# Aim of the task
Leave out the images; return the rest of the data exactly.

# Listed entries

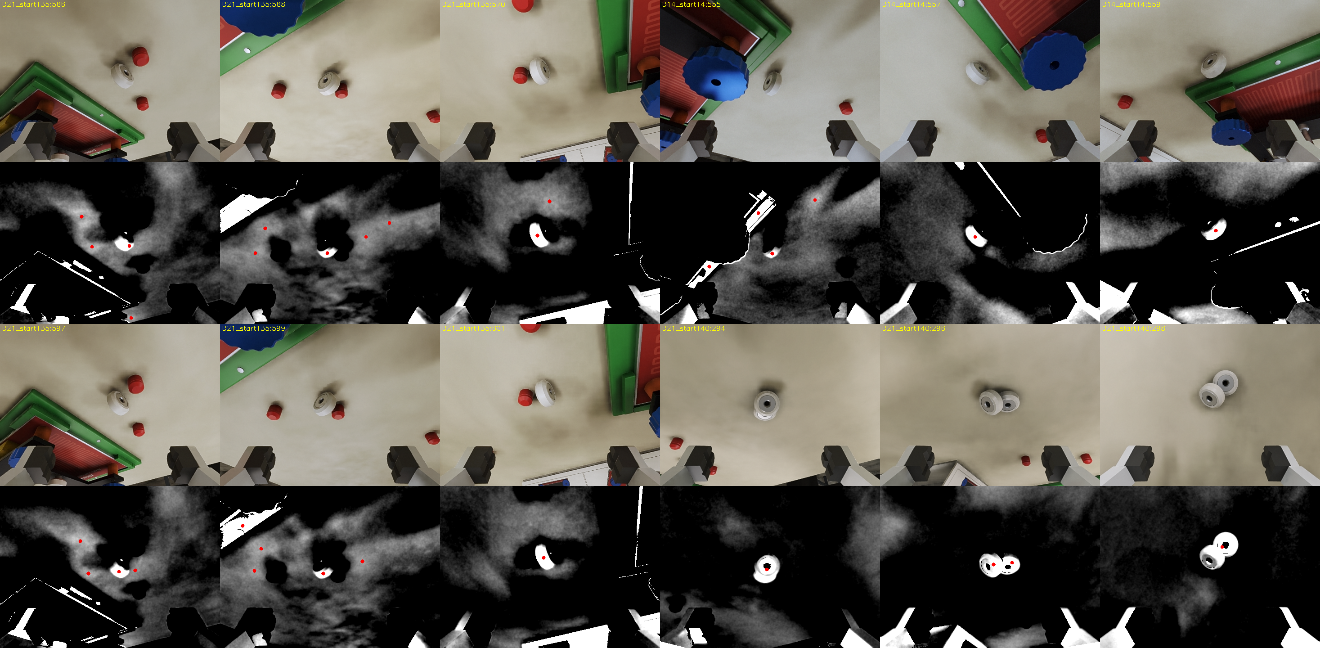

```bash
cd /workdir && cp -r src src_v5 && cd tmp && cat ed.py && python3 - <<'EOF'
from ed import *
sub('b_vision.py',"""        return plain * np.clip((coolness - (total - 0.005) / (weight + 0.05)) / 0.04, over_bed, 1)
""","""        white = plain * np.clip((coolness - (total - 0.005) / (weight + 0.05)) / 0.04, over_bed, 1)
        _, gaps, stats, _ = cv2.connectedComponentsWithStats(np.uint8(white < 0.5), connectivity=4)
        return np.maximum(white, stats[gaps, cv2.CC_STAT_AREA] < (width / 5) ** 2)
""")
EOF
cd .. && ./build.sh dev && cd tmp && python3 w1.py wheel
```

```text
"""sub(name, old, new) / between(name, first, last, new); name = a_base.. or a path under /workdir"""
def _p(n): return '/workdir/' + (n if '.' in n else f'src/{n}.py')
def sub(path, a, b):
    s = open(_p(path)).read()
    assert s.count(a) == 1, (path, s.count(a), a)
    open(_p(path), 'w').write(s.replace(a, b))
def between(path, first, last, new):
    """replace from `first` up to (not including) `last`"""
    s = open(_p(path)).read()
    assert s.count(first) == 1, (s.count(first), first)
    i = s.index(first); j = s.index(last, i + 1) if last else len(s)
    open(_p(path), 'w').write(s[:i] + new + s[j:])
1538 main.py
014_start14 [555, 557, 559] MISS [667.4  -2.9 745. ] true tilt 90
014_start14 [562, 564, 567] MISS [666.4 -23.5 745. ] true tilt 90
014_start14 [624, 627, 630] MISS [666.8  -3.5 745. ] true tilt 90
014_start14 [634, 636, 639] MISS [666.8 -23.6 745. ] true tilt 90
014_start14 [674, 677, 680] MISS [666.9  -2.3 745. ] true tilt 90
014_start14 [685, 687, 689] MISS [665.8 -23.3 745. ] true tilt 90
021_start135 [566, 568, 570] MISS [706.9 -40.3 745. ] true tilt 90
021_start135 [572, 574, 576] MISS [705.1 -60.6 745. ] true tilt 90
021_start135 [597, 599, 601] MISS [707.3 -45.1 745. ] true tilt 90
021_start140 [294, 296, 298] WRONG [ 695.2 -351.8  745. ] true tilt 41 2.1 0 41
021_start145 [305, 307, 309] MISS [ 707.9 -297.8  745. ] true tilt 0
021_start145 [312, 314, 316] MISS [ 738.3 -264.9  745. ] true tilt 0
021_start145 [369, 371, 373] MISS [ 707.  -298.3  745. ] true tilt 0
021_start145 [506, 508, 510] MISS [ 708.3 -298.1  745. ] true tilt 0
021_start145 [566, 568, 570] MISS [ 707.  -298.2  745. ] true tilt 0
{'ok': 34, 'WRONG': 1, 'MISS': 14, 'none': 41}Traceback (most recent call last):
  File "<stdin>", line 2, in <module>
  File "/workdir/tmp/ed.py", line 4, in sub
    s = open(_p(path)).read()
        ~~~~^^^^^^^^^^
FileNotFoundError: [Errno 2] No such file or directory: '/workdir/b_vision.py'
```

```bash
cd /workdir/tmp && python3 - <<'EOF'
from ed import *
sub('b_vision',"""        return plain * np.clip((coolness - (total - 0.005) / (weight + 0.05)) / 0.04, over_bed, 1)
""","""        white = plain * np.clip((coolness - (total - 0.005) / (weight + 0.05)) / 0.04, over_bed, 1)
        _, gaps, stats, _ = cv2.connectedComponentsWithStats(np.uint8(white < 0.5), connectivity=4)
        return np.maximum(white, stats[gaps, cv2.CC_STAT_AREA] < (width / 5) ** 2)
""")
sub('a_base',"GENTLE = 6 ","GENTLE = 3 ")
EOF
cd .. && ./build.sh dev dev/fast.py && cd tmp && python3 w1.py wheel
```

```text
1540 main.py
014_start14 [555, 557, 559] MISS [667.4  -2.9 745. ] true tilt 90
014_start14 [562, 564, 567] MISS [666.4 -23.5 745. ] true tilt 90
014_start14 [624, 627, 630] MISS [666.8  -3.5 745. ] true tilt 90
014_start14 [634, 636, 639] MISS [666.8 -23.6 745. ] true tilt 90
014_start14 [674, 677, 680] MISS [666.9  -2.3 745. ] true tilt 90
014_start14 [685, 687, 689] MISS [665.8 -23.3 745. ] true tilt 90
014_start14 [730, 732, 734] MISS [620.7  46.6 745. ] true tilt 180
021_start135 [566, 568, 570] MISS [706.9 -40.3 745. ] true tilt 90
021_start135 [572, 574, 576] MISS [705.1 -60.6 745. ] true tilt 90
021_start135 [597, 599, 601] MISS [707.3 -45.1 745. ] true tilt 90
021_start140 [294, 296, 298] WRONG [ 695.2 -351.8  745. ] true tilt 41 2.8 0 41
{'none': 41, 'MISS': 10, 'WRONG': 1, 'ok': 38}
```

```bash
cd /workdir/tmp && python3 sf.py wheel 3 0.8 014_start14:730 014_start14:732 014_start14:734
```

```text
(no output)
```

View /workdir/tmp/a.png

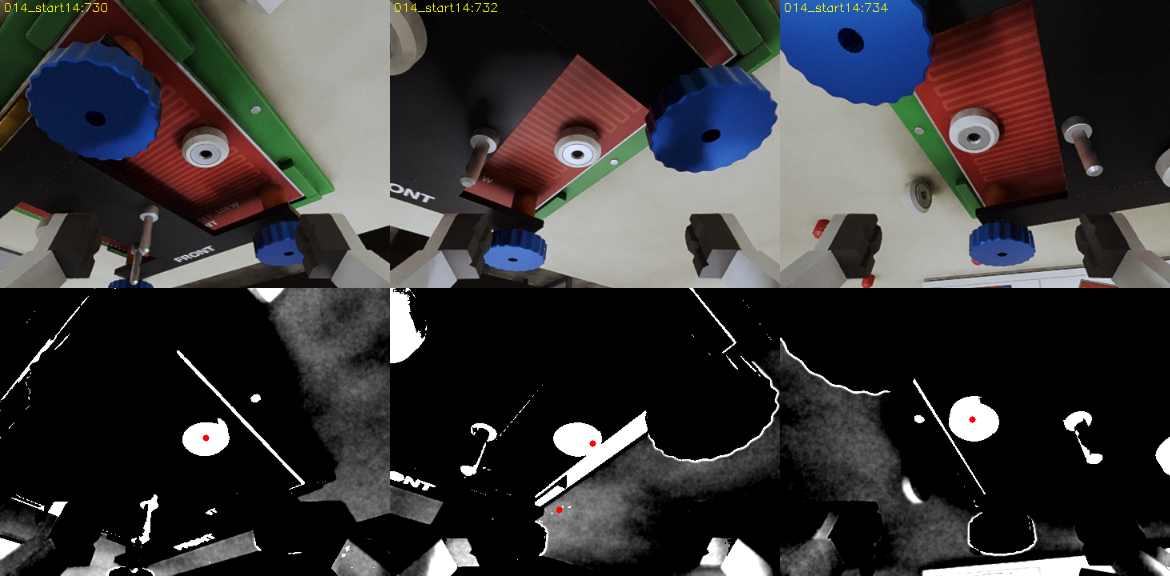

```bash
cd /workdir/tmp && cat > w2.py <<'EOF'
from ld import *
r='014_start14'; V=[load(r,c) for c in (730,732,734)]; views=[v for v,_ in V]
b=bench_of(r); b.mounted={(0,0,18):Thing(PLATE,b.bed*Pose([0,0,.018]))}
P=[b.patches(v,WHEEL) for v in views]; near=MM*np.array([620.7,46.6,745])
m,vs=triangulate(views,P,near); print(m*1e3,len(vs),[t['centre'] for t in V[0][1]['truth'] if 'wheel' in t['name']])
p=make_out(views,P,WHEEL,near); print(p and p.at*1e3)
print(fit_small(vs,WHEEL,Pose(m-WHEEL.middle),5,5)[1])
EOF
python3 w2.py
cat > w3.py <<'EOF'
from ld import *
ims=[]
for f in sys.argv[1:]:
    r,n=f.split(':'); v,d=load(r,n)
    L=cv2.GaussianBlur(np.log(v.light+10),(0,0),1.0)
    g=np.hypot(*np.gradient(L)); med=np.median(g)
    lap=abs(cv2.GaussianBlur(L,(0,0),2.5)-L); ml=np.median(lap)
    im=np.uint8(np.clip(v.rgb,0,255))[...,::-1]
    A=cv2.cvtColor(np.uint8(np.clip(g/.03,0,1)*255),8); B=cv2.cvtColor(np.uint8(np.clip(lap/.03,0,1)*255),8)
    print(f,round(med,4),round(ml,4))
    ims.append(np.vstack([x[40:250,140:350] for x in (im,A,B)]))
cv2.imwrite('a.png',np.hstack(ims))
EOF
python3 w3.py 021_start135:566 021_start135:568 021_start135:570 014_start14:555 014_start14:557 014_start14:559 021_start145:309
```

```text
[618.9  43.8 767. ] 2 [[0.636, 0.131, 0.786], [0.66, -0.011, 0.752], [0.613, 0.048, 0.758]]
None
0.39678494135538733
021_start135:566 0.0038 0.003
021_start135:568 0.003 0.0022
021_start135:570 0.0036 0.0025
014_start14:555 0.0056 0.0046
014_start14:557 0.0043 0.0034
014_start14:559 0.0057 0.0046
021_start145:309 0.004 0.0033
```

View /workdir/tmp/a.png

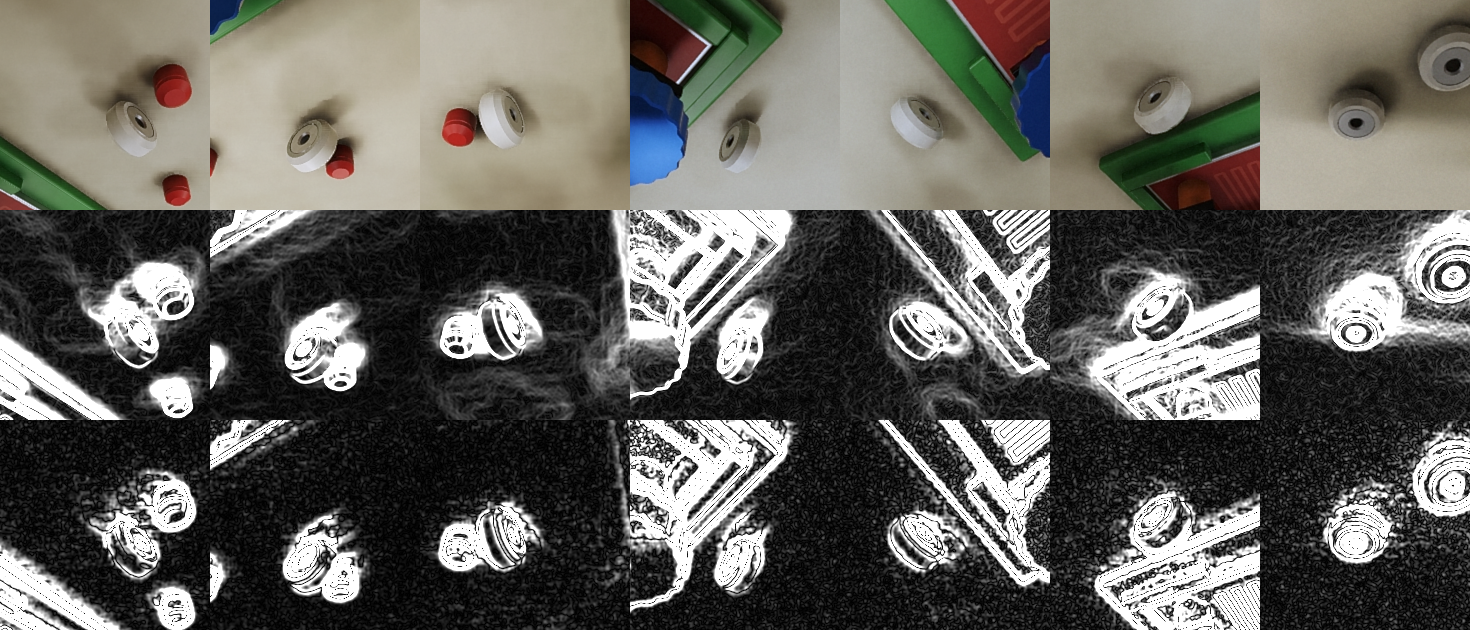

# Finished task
```bash
cd /workdir && cp -r src src_v5 && cd tmp && cat ed.py && python3 - <<'EOF'
from ed import *
sub('b_vision.py',"""        return plain * np.clip((coolness - (total - 0.005) / (weight + 0.05)) / 0.04, over_bed, 1)
""","""        white = plain * np.clip((coolness - (total - 0.005) / (weight + 0.05)) / 0.04, over_bed, 1)
        _, gaps, stats, _ = cv2.connectedComponentsWithStats(np.uint8(white < 0.5), connectivity=4)
        return np.maximum(white, stats[gaps, cv2.CC_STAT_AREA] < (width / 5) ** 2)
""")
EOF
cd .. && ./build.sh dev && cd tmp && python3 w1.py wheel
```

```text
"""sub(name, old, new) / between(name, first, last, new); name = a_base.. or a path under /workdir"""
def _p(n): return '/workdir/' + (n if '.' in n else f'src/{n}.py')
def sub(path, a, b):
    s = open(_p(path)).read()
    assert s.count(a) == 1, (path, s.count(a), a)
    open(_p(path), 'w').write(s.replace(a, b))
def between(path, first, last, new):
    """replace from `first` up to (not including) `last`"""
    s = open(_p(path)).read()
    assert s.count(first) == 1, (s.count(first), first)
    i = s.index(first); j = s.index(last, i + 1) if last else len(s)
    open(_p(path), 'w').write(s[:i] + new + s[j:])
1538 main.py
014_start14 [555, 557, 559] MISS [667.4  -2.9 745. ] true tilt 90
014_start14 [562, 564, 567] MISS [666.4 -23.5 745. ] true tilt 90
014_start14 [624, 627, 630] MISS [666.8  -3.5 745. ] true tilt 90
014_start14 [634, 636, 639] MISS [666.8 -23.6 745. ] true tilt 90
014_start14 [674, 677, 680] MISS [666.9  -2.3 745. ] true tilt 90
014_start14 [685, 687, 689] MISS [665.8 -23.3 745. ] true tilt 90
021_start135 [566, 568, 570] MISS [706.9 -40.3 745. ] true tilt 90
021_start135 [572, 574, 576] MISS [705.1 -60.6 745. ] true tilt 90
021_start135 [597, 599, 601] MISS [707.3 -45.1 745. ] true tilt 90
021_start140 [294, 296, 298] WRONG [ 695.2 -351.8  745. ] true tilt 41 2.1 0 41
021_start145 [305, 307, 309] MISS [ 707.9 -297.8  745. ] true tilt 0
021_start145 [312, 314, 316] MISS [ 738.3 -264.9  745. ] true tilt 0
021_start145 [369, 371, 373] MISS [ 707.  -298.3  745. ] true tilt 0
021_start145 [506, 508, 510] MISS [ 708.3 -298.1  745. ] true tilt 0
021_start145 [566, 568, 570] MISS [ 707.  -298.2  745. ] true tilt 0
{'ok': 34, 'WRONG': 1, 'MISS': 14, 'none': 41}Traceback (most recent call last):
  File "<stdin>", line 2, in <module>
  File "/workdir/tmp/ed.py", line 4, in sub
    s = open(_p(path)).read()
        ~~~~^^^^^^^^^^
FileNotFoundError: [Errno 2] No such file or directory: '/workdir/b_vision.py'
```

```bash
cd /workdir/tmp && python3 - <<'EOF'
from ed import *
sub('b_vision',"""        return plain * np.clip((coolness - (total - 0.005) / (weight + 0.05)) / 0.04, over_bed, 1)
""","""        white = plain * np.clip((coolness - (total - 0.005) / (weight + 0.05)) / 0.04, over_bed, 1)
        _, gaps, stats, _ = cv2.connectedComponentsWithStats(np.uint8(white < 0.5), connectivity=4)
        return np.maximum(white, stats[gaps, cv2.CC_STAT_AREA] < (width / 5) ** 2)
""")
sub('a_base',"GENTLE = 6 ","GENTLE = 3 ")
EOF
cd .. && ./build.sh dev dev/fast.py && cd tmp && python3 w1.py wheel
```

```text
1540 main.py
014_start14 [555, 557, 559] MISS [667.4  -2.9 745. ] true tilt 90
014_start14 [562, 564, 567] MISS [666.4 -23.5 745. ] true tilt 90
014_start14 [624, 627, 630] MISS [666.8  -3.5 745. ] true tilt 90
014_start14 [634, 636, 639] MISS [666.8 -23.6 745. ] true tilt 90
014_start14 [674, 677, 680] MISS [666.9  -2.3 745. ] true tilt 90
014_start14 [685, 687, 689] MISS [665.8 -23.3 745. ] true tilt 90
014_start14 [730, 732, 734] MISS [620.7  46.6 745. ] true tilt 180
021_start135 [566, 568, 570] MISS [706.9 -40.3 745. ] true tilt 90
021_start135 [572, 574, 576] MISS [705.1 -60.6 745. ] true tilt 90
021_start135 [597, 599, 601] MISS [707.3 -45.1 745. ] true tilt 90
021_start140 [294, 296, 298] WRONG [ 695.2 -351.8  745. ] true tilt 41 2.8 0 41
{'none': 41, 'MISS': 10, 'WRONG': 1, 'ok': 38}
```

```bash
cd /workdir/tmp && python3 sf.py wheel 3 0.8 014_start14:730 014_start14:732 014_start14:734
```

```text
(no output)
```

View /workdir/tmp/a.png


```bash
cd /workdir/tmp && cat > w2.py <<'EOF'
from ld import *
r='014_start14'; V=[load(r,c) for c in (730,732,734)]; views=[v for v,_ in V]
b=bench_of(r); b.mounted={(0,0,18):Thing(PLATE,b.bed*Pose([0,0,.018]))}
P=[b.patches(v,WHEEL) for v in views]; near=MM*np.array([620.7,46.6,745])
m,vs=triangulate(views,P,near); print(m*1e3,len(vs),[t['centre'] for t in V[0][1]['truth'] if 'wheel' in t['name']])
p=make_out(views,P,WHEEL,near); print(p and p.at*1e3)
print(fit_small(vs,WHEEL,Pose(m-WHEEL.middle),5,5)[1])
EOF
python3 w2.py
cat > w3.py <<'EOF'
from ld import *
ims=[]
for f in sys.argv[1:]:
    r,n=f.split(':'); v,d=load(r,n)
    L=cv2.GaussianBlur(np.log(v.light+10),(0,0),1.0)
    g=np.hypot(*np.gradient(L)); med=np.median(g)
    lap=abs(cv2.GaussianBlur(L,(0,0),2.5)-L); ml=np.median(lap)
    im=np.uint8(np.clip(v.rgb,0,255))[...,::-1]
    A=cv2.cvtColor(np.uint8(np.clip(g/.03,0,1)*255),8); B=cv2.cvtColor(np.uint8(np.clip(lap/.03,0,1)*255),8)
    print(f,round(med,4),round(ml,4))
    ims.append(np.vstack([x[40:250,140:350] for x in (im,A,B)]))
cv2.imwrite('a.png',np.hstack(ims))
EOF
python3 w3.py 021_start135:566 021_start135:568 021_start135:570 014_start14:555 014_start14:557 014_start14:559 021_start145:309
```

```text
[618.9  43.8 767. ] 2 [[0.636, 0.131, 0.786], [0.66, -0.011, 0.752], [0.613, 0.048, 0.758]]
None
0.39678494135538733
021_start135:566 0.0038 0.003
021_start135:568 0.003 0.0022
021_start135:570 0.0036 0.0025
014_start14:555 0.0056 0.0046
014_start14:557 0.0043 0.0034
014_start14:559 0.0057 0.0046
021_start145:309 0.004 0.0033
```

View /workdir/tmp/a.png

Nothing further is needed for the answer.